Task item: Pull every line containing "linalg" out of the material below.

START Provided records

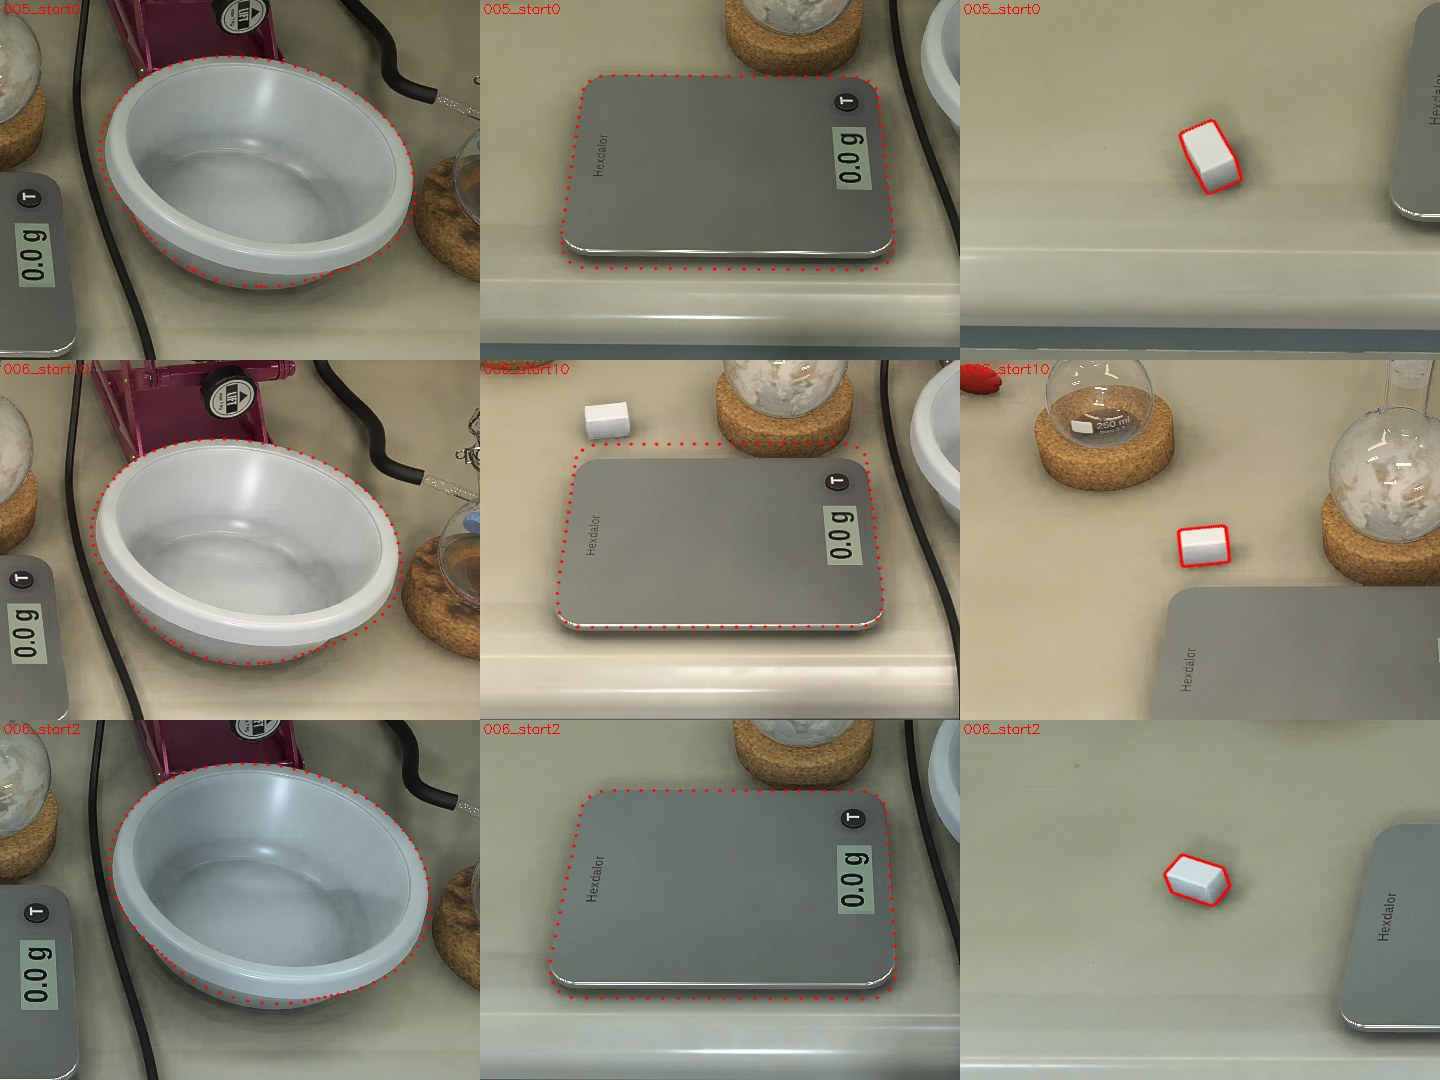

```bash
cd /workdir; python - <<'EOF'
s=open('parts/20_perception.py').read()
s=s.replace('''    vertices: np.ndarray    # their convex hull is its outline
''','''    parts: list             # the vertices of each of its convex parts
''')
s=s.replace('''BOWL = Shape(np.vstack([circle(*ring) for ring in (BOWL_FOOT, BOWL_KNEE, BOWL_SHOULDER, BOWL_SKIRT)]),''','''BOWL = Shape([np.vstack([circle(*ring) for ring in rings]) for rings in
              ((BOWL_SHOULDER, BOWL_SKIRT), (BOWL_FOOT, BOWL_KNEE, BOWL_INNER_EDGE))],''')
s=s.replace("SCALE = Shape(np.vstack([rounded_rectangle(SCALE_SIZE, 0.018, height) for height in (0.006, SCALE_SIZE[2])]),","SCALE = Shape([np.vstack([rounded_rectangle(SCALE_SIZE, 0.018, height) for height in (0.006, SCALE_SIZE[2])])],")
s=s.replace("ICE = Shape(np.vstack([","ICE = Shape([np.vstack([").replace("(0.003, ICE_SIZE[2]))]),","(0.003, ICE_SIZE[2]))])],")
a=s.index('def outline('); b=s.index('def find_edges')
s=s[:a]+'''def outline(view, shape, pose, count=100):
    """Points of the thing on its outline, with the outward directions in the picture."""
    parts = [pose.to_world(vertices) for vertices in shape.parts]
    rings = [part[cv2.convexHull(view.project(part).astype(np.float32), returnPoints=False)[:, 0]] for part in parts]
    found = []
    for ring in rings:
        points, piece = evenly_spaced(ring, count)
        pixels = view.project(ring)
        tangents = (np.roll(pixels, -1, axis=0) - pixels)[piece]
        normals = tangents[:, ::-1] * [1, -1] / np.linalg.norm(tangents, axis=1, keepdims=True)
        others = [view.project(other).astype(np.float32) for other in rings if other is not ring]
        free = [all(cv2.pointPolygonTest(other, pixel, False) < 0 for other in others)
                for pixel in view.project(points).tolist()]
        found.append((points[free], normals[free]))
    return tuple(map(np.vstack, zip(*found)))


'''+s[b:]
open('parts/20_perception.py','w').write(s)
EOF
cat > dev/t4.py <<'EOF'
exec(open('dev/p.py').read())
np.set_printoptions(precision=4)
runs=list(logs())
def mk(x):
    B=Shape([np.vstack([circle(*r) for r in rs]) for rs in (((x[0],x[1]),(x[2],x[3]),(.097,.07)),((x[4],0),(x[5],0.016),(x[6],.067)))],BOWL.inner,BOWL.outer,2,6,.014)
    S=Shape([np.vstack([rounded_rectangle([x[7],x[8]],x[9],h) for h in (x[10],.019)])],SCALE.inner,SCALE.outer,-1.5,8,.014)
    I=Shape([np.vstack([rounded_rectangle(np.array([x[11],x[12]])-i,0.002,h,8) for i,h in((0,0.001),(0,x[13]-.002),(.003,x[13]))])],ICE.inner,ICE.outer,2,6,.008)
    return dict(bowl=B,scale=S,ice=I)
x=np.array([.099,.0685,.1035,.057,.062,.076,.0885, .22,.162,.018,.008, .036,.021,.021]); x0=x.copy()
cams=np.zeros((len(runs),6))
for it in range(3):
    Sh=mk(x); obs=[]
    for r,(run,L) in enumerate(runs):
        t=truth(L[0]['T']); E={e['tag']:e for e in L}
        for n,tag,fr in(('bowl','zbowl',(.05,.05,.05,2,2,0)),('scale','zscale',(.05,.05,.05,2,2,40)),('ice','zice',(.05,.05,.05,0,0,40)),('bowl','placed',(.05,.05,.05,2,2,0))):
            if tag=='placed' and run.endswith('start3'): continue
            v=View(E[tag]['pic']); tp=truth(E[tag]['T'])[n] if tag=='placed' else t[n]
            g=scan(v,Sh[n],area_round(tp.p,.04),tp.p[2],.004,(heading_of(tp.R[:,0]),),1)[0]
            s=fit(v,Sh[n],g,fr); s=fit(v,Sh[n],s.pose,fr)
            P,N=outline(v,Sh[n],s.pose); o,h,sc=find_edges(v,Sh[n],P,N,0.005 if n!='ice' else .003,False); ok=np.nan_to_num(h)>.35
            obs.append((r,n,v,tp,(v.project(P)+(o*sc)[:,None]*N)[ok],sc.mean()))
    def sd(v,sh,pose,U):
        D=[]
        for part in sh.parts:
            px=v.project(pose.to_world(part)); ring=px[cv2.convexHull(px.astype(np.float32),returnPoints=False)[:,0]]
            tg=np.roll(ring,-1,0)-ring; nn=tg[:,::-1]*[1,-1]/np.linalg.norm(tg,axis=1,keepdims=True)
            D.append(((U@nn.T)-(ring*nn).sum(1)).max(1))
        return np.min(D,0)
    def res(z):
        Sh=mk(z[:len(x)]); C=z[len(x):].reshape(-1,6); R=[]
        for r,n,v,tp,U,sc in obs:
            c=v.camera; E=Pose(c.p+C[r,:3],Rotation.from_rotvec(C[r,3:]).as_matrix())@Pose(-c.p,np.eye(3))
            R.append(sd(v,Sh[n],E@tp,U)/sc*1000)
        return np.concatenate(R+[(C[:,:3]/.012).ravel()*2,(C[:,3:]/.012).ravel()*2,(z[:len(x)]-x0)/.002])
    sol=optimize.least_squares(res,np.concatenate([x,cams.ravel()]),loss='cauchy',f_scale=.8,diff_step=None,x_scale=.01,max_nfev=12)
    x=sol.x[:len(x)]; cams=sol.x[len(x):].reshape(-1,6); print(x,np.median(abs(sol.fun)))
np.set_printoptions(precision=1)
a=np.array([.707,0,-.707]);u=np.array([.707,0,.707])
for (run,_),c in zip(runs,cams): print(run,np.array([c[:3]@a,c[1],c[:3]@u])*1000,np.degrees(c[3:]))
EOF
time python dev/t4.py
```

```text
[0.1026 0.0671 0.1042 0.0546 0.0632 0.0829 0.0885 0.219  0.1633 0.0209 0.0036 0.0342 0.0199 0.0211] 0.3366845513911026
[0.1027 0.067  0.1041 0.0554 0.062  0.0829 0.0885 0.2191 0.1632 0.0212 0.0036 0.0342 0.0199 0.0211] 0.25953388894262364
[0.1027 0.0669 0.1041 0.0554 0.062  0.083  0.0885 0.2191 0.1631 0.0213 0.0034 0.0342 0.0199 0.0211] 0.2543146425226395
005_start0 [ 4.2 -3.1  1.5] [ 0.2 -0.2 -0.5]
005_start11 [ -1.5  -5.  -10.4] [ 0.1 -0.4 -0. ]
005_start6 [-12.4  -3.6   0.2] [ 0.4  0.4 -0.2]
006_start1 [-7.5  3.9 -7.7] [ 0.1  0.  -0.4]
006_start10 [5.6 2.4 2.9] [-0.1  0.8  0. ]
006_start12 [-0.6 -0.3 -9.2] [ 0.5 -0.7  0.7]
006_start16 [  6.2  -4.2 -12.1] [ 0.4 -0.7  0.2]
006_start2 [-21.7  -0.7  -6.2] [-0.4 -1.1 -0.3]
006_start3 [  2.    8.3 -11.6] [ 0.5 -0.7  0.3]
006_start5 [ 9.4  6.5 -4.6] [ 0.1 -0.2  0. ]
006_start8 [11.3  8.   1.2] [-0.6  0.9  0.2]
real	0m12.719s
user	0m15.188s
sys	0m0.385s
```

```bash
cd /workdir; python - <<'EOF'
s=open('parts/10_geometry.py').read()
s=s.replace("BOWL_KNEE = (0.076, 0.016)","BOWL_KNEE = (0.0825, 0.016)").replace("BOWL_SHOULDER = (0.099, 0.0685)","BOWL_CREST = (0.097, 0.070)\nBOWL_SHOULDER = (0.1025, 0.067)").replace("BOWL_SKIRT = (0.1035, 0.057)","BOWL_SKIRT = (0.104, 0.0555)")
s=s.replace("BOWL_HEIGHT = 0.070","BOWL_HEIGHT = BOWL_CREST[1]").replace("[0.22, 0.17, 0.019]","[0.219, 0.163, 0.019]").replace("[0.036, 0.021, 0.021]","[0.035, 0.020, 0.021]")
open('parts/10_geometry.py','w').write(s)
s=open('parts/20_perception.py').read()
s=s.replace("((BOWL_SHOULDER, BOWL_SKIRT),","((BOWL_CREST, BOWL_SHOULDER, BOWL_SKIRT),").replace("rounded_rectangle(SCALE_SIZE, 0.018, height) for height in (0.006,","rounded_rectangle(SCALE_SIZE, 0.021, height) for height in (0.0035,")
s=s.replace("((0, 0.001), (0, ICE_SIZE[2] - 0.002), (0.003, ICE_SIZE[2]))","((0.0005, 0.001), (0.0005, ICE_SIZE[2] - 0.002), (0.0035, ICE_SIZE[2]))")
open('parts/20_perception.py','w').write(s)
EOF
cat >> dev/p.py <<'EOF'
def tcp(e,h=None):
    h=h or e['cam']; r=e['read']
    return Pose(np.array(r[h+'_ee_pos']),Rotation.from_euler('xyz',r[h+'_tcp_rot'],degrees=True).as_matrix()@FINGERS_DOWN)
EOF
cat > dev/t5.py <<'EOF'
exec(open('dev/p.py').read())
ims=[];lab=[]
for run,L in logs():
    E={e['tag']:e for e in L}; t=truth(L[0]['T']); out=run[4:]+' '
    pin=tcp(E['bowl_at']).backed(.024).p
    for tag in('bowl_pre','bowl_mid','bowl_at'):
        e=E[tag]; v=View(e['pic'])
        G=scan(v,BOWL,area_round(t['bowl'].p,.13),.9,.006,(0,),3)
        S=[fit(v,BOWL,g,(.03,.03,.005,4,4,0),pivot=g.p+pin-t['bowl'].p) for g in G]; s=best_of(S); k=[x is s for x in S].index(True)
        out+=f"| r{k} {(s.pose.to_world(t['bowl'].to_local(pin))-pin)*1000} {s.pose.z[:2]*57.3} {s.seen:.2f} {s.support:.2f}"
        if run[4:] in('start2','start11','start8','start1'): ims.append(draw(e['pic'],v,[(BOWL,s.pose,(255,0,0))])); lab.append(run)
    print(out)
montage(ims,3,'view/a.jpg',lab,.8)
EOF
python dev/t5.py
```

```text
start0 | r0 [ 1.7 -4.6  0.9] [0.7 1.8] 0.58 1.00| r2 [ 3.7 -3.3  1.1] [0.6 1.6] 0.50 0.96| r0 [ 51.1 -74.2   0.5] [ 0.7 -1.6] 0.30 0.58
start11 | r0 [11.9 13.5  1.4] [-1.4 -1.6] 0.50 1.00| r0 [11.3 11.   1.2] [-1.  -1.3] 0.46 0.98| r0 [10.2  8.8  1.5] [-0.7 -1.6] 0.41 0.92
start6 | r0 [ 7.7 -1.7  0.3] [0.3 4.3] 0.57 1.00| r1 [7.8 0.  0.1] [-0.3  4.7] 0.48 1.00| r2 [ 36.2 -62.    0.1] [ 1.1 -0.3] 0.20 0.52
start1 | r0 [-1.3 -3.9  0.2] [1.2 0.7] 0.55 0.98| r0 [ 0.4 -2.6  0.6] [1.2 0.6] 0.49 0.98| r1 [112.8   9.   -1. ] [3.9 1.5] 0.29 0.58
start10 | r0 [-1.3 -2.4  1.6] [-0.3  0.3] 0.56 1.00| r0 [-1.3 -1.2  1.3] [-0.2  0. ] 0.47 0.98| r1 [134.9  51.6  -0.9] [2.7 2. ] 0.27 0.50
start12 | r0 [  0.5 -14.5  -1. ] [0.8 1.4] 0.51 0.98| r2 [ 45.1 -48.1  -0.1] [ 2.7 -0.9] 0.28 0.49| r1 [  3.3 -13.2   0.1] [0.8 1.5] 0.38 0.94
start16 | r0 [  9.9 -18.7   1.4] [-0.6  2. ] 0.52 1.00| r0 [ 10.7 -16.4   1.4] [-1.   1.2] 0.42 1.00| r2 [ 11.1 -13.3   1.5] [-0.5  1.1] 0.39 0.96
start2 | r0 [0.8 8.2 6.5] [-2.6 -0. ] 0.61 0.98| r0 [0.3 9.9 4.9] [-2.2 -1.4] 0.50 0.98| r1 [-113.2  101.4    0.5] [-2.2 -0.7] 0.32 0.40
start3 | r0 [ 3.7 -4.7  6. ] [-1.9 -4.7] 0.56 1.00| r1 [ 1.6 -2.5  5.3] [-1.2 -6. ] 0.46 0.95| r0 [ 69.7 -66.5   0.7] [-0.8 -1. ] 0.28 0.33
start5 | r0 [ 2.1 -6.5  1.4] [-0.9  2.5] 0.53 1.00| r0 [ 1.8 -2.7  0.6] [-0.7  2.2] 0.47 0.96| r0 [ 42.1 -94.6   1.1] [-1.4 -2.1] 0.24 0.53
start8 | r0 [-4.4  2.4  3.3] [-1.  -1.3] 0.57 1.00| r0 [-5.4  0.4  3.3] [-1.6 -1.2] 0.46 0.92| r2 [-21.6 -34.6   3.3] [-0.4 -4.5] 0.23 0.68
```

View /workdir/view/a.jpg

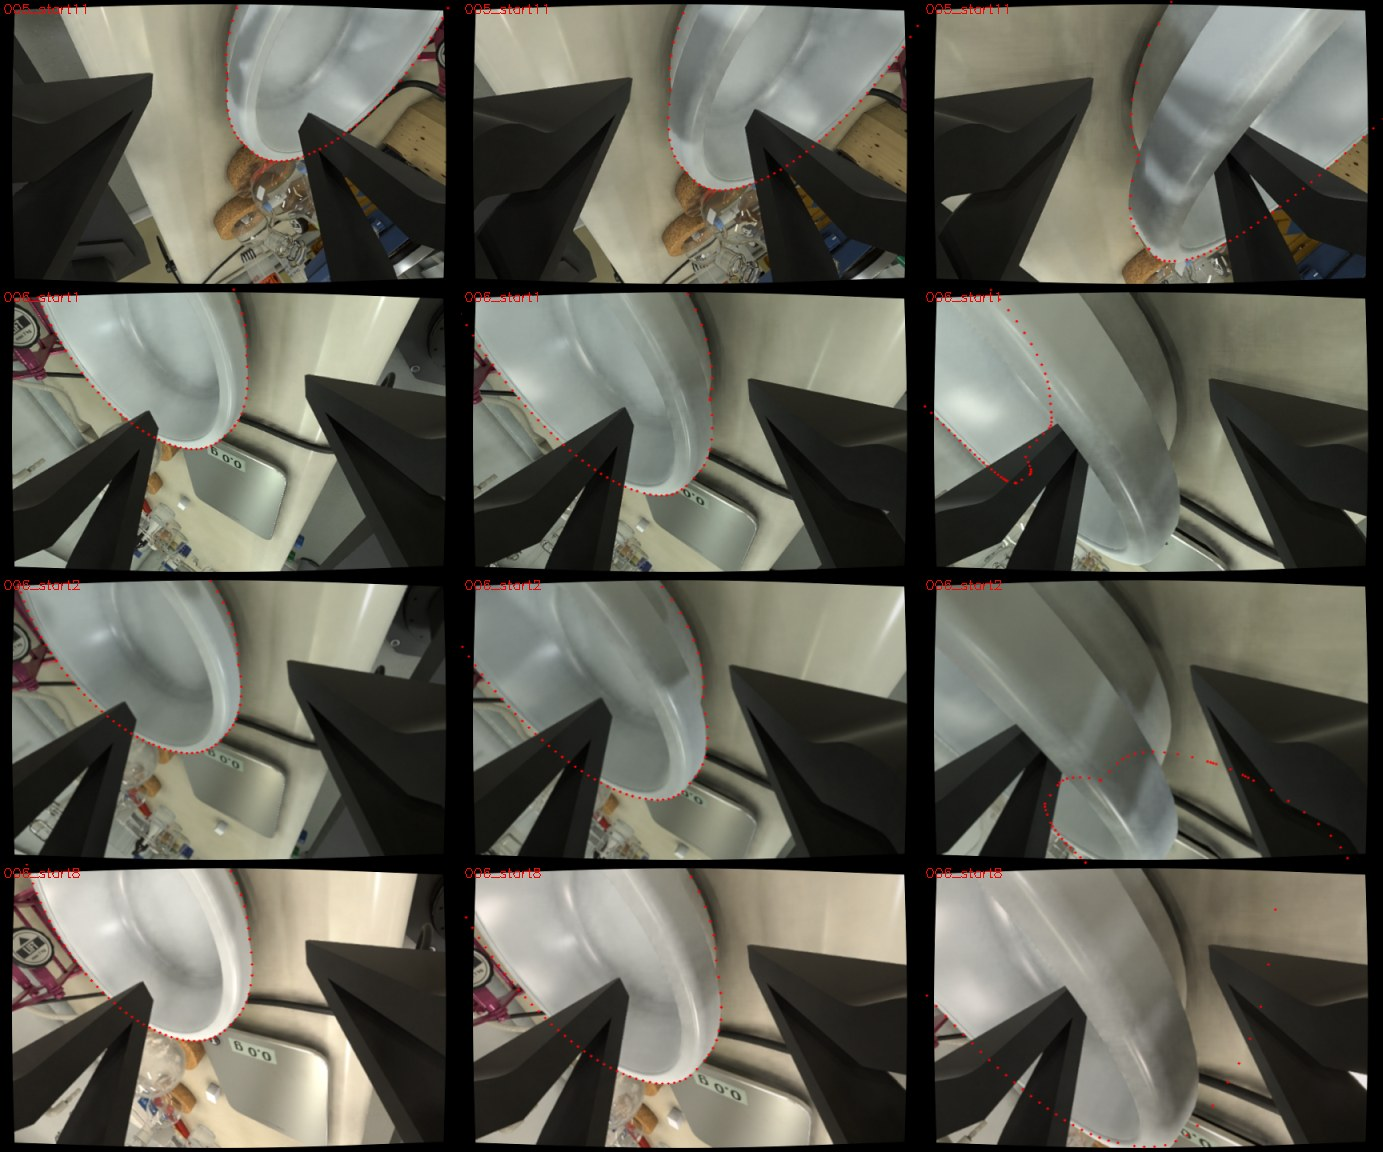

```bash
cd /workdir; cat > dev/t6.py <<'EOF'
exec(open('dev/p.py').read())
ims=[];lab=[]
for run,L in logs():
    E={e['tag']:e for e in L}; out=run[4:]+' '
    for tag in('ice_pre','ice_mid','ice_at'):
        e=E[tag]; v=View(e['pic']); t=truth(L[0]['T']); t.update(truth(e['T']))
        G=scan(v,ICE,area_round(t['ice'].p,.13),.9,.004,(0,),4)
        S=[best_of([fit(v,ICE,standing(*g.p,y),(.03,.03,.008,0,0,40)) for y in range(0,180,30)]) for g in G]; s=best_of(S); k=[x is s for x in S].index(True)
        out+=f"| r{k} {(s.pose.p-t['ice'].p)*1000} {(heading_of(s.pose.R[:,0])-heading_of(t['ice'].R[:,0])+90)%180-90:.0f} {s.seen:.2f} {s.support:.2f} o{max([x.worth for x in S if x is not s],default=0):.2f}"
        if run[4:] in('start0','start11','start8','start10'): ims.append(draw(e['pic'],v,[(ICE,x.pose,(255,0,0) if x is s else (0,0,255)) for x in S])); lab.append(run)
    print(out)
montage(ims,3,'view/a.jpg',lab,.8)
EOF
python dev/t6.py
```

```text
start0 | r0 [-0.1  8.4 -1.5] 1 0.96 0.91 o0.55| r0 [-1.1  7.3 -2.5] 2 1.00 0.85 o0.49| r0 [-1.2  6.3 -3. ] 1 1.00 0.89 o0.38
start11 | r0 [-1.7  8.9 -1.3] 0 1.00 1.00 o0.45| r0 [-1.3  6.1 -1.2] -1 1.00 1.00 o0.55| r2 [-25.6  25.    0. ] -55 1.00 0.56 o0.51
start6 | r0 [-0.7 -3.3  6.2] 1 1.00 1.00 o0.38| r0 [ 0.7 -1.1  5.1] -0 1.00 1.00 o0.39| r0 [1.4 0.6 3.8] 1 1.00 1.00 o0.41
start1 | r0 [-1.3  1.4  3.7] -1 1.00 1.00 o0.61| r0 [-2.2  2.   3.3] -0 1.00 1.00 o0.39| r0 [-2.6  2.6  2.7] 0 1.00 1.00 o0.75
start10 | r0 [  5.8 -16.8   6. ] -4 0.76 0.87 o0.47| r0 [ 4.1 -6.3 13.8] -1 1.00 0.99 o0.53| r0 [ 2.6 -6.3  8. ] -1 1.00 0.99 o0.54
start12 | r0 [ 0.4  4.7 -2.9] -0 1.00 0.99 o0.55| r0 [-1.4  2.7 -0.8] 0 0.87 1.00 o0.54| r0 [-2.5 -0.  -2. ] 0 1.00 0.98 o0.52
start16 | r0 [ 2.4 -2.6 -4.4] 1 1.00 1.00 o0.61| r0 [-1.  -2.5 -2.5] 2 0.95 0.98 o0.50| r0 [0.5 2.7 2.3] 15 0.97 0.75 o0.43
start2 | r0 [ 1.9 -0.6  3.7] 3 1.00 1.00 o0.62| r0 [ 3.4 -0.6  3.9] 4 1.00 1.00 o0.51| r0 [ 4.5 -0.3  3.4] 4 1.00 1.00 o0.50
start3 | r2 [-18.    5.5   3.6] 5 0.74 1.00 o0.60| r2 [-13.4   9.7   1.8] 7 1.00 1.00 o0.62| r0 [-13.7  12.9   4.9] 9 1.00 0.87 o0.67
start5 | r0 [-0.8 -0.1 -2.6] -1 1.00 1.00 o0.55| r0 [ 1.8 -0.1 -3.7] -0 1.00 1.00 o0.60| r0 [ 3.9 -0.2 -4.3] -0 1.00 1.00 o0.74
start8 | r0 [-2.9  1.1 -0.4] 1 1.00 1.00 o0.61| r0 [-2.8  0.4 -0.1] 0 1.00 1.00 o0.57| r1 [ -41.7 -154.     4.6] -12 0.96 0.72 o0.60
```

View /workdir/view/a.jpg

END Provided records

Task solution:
        normals = tangents[:, ::-1] * [1, -1] / np.linalg.norm(tangents, axis=1, keepdims=True)
            tg=np.roll(ring,-1,0)-ring; nn=tg[:,::-1]*[1,-1]/np.linalg.norm(tg,axis=1,keepdims=True)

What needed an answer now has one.